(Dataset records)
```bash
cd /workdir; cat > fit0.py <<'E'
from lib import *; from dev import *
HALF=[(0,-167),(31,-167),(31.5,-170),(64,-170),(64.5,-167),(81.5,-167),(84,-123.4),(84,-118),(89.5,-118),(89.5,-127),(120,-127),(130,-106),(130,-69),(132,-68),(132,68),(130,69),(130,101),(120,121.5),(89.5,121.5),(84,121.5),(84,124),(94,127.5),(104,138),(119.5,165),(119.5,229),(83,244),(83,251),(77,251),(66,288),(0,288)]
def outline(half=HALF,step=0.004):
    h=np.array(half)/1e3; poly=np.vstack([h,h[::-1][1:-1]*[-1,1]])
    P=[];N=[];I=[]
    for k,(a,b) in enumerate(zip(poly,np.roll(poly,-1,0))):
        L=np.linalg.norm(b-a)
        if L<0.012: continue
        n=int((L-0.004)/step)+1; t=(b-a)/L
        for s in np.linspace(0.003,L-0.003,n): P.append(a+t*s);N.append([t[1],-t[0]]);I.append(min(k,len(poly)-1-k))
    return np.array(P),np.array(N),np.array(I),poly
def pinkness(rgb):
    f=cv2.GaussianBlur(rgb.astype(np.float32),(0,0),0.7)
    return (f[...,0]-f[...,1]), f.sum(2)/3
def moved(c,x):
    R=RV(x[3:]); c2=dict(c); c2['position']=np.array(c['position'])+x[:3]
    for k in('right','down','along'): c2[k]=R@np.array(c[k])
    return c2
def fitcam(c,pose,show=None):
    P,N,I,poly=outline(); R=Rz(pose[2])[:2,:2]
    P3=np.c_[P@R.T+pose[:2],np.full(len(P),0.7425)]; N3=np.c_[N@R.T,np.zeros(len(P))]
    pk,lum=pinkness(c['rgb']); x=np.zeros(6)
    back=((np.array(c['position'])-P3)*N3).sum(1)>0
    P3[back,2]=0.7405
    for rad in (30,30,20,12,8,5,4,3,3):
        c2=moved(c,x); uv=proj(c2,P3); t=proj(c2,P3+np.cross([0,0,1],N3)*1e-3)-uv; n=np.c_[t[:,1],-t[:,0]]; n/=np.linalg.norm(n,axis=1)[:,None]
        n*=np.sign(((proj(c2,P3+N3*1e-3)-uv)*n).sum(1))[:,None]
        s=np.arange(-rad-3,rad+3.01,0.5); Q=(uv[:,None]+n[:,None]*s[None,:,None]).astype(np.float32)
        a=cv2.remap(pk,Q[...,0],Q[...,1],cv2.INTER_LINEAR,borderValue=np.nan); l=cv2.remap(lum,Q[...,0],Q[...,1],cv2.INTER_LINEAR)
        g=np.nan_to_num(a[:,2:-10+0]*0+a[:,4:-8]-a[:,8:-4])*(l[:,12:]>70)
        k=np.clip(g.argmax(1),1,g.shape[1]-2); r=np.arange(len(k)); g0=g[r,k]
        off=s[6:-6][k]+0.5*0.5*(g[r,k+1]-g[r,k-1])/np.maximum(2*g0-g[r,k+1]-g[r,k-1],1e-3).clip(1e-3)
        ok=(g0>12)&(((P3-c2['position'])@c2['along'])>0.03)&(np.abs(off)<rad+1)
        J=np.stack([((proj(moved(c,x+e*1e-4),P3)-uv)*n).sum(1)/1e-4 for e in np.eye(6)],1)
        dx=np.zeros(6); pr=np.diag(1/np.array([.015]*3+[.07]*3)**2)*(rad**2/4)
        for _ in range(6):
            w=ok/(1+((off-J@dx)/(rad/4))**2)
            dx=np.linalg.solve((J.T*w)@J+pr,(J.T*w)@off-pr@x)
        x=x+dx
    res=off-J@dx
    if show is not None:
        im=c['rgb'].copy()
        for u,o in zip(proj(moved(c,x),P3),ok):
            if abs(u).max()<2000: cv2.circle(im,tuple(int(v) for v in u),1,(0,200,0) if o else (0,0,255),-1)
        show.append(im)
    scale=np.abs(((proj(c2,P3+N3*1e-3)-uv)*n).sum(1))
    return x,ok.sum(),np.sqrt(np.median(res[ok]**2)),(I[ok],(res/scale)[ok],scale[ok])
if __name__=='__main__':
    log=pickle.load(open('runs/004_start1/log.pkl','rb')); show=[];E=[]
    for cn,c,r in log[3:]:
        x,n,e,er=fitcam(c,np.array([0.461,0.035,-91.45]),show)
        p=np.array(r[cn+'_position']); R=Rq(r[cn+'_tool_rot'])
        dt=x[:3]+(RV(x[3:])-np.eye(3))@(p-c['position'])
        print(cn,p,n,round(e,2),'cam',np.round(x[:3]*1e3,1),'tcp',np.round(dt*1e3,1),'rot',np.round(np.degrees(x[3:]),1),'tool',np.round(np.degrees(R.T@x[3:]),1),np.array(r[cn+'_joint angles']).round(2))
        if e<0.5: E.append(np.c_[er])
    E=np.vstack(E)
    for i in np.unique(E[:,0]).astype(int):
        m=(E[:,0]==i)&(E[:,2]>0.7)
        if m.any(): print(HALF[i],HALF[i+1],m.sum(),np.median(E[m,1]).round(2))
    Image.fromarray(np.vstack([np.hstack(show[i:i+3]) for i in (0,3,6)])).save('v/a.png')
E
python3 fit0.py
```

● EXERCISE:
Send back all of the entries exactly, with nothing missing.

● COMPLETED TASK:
```bash
cd /workdir; cat > fit0.py <<'E'
from lib import *; from dev import *
HALF=[(0,-167),(31,-167),(31.5,-170),(64,-170),(64.5,-167),(81.5,-167),(84,-123.4),(84,-118),(89.5,-118),(89.5,-127),(120,-127),(130,-106),(130,-69),(132,-68),(132,68),(130,69),(130,101),(120,121.5),(89.5,121.5),(84,121.5),(84,124),(94,127.5),(104,138),(119.5,165),(119.5,229),(83,244),(83,251),(77,251),(66,288),(0,288)]
def outline(half=HALF,step=0.004):
    h=np.array(half)/1e3; poly=np.vstack([h,h[::-1][1:-1]*[-1,1]])
    P=[];N=[];I=[]
    for k,(a,b) in enumerate(zip(poly,np.roll(poly,-1,0))):
        L=np.linalg.norm(b-a)
        if L<0.012: continue
        n=int((L-0.004)/step)+1; t=(b-a)/L
        for s in np.linspace(0.003,L-0.003,n): P.append(a+t*s);N.append([t[1],-t[0]]);I.append(min(k,len(poly)-1-k))
    return np.array(P),np.array(N),np.array(I),poly
def pinkness(rgb):
    f=cv2.GaussianBlur(rgb.astype(np.float32),(0,0),0.7)
    return (f[...,0]-f[...,1]), f.sum(2)/3
def moved(c,x):
    R=RV(x[3:]); c2=dict(c); c2['position']=np.array(c['position'])+x[:3]
    for k in('right','down','along'): c2[k]=R@np.array(c[k])
    return c2
def fitcam(c,pose,show=None):
    P,N,I,poly=outline(); R=Rz(pose[2])[:2,:2]
    P3=np.c_[P@R.T+pose[:2],np.full(len(P),0.7425)]; N3=np.c_[N@R.T,np.zeros(len(P))]
    pk,lum=pinkness(c['rgb']); x=np.zeros(6)
    back=((np.array(c['position'])-P3)*N3).sum(1)>0
    P3[back,2]=0.7405
    for rad in (30,30,20,12,8,5,4,3,3):
        c2=moved(c,x); uv=proj(c2,P3); t=proj(c2,P3+np.cross([0,0,1],N3)*1e-3)-uv; n=np.c_[t[:,1],-t[:,0]]; n/=np.linalg.norm(n,axis=1)[:,None]
        n*=np.sign(((proj(c2,P3+N3*1e-3)-uv)*n).sum(1))[:,None]
        s=np.arange(-rad-3,rad+3.01,0.5); Q=(uv[:,None]+n[:,None]*s[None,:,None]).astype(np.float32)
        a=cv2.remap(pk,Q[...,0],Q[...,1],cv2.INTER_LINEAR,borderValue=np.nan); l=cv2.remap(lum,Q[...,0],Q[...,1],cv2.INTER_LINEAR)
        g=np.nan_to_num(a[:,2:-10+0]*0+a[:,4:-8]-a[:,8:-4])*(l[:,12:]>70)
        k=np.clip(g.argmax(1),1,g.shape[1]-2); r=np.arange(len(k)); g0=g[r,k]
        off=s[6:-6][k]+0.5*0.5*(g[r,k+1]-g[r,k-1])/np.maximum(2*g0-g[r,k+1]-g[r,k-1],1e-3).clip(1e-3)
        ok=(g0>12)&(((P3-c2['position'])@c2['along'])>0.03)&(np.abs(off)<rad+1)
        J=np.stack([((proj(moved(c,x+e*1e-4),P3)-uv)*n).sum(1)/1e-4 for e in np.eye(6)],1)
        dx=np.zeros(6); pr=np.diag(1/np.array([.015]*3+[.07]*3)**2)*(rad**2/4)
        for _ in range(6):
            w=ok/(1+((off-J@dx)/(rad/4))**2)
            dx=np.linalg.solve((J.T*w)@J+pr,(J.T*w)@off-pr@x)
        x=x+dx
    res=off-J@dx
    if show is not None:
        im=c['rgb'].copy()
        for u,o in zip(proj(moved(c,x),P3),ok):
            if abs(u).max()<2000: cv2.circle(im,tuple(int(v) for v in u),1,(0,200,0) if o else (0,0,255),-1)
        show.append(im)
    scale=np.abs(((proj(c2,P3+N3*1e-3)-uv)*n).sum(1))
    return x,ok.sum(),np.sqrt(np.median(res[ok]**2)),(I[ok],(res/scale)[ok],scale[ok])
if __name__=='__main__':
    log=pickle.load(open('runs/004_start1/log.pkl','rb')); show=[];E=[]
    for cn,c,r in log[3:]:
        x,n,e,er=fitcam(c,np.array([0.461,0.035,-91.45]),show)
        p=np.array(r[cn+'_position']); R=Rq(r[cn+'_tool_rot'])
        dt=x[:3]+(RV(x[3:])-np.eye(3))@(p-c['position'])
        print(cn,p,n,round(e,2),'cam',np.round(x[:3]*1e3,1),'tcp',np.round(dt*1e3,1),'rot',np.round(np.degrees(x[3:]),1),'tool',np.round(np.degrees(R.T@x[3:]),1),np.array(r[cn+'_joint angles']).round(2))
        if e<0.5: E.append(np.c_[er])
    E=np.vstack(E)
    for i in np.unique(E[:,0]).astype(int):
        m=(E[:,0]==i)&(E[:,2]>0.7)
        if m.any(): print(HALF[i],HALF[i+1],m.sum(),np.median(E[m,1]).round(2))
    Image.fromarray(np.vstack([np.hstack(show[i:i+3]) for i in (0,3,6)])).save('v/a.png')
E
python3 fit0.py
```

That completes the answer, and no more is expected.